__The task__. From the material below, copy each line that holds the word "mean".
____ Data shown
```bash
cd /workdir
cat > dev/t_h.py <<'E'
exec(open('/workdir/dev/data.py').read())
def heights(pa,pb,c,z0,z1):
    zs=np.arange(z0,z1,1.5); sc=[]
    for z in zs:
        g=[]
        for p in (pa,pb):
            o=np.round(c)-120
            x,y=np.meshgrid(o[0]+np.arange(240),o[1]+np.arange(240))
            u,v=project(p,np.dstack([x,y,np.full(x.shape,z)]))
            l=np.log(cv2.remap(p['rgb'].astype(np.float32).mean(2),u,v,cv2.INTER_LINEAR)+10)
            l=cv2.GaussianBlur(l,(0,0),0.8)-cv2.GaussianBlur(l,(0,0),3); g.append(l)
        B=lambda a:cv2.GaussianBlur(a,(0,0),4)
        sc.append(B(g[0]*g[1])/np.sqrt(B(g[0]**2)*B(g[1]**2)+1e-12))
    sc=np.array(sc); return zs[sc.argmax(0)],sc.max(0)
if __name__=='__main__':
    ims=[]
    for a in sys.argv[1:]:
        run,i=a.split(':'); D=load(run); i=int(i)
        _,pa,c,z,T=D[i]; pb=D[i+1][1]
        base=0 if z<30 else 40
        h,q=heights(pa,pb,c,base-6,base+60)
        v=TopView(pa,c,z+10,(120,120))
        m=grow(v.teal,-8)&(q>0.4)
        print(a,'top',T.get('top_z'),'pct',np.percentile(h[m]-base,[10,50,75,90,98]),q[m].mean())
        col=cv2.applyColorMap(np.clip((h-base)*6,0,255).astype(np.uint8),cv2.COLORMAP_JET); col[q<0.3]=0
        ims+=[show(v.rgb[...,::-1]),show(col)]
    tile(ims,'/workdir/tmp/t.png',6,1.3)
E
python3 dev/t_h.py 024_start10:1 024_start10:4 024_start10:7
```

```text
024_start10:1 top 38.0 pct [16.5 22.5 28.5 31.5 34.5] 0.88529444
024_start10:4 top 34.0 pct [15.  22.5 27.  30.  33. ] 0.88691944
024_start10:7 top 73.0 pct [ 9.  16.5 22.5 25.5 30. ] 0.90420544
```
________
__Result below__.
            l=np.log(cv2.remap(p['rgb'].astype(np.float32).mean(2),u,v,cv2.INTER_LINEAR)+10)
        print(a,'top',T.get('top_z'),'pct',np.percentile(h[m]-base,[10,50,75,90,98]),q[m].mean())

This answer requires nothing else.